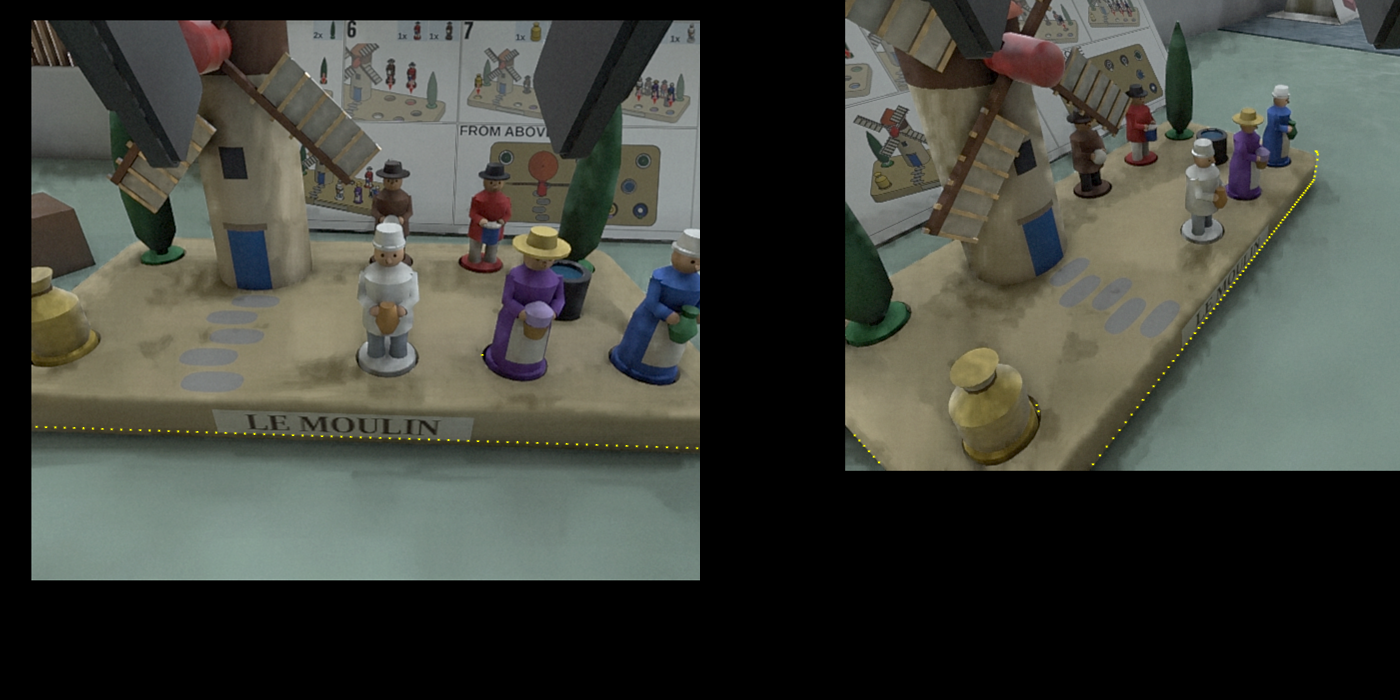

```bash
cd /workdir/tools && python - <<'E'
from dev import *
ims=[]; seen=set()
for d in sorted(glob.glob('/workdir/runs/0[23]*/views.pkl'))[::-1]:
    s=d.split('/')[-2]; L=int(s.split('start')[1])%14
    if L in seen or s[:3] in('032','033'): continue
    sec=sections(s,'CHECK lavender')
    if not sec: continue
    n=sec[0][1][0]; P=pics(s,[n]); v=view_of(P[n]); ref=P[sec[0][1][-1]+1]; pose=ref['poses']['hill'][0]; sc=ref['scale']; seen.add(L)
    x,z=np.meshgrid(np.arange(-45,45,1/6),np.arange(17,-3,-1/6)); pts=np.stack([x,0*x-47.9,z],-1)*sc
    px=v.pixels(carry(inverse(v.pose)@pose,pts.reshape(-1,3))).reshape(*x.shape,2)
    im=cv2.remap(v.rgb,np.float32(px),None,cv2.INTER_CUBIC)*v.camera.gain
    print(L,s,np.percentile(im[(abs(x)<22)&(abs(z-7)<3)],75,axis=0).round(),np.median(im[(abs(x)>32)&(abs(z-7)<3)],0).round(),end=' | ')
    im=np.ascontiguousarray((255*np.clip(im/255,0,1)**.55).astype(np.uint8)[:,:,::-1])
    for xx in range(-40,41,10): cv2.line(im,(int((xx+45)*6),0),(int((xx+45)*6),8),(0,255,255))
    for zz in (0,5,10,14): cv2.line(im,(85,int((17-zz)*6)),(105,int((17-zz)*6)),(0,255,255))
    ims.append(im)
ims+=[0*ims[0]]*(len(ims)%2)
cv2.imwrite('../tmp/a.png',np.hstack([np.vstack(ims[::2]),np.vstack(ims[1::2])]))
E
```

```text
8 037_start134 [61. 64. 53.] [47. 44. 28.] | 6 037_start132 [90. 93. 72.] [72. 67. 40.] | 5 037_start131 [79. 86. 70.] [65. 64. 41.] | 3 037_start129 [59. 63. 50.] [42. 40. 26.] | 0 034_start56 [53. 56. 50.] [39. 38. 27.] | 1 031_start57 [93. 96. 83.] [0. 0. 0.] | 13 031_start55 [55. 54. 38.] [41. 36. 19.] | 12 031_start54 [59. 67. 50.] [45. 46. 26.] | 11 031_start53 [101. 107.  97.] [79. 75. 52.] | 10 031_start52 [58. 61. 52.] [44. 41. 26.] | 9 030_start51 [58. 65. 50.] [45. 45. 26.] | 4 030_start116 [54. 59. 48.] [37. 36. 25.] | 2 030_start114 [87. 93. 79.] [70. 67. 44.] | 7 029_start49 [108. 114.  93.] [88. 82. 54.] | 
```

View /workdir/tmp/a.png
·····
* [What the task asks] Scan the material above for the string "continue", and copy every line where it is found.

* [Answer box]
    if L in seen or s[:3] in('032','033'): continue
    if not sec: continue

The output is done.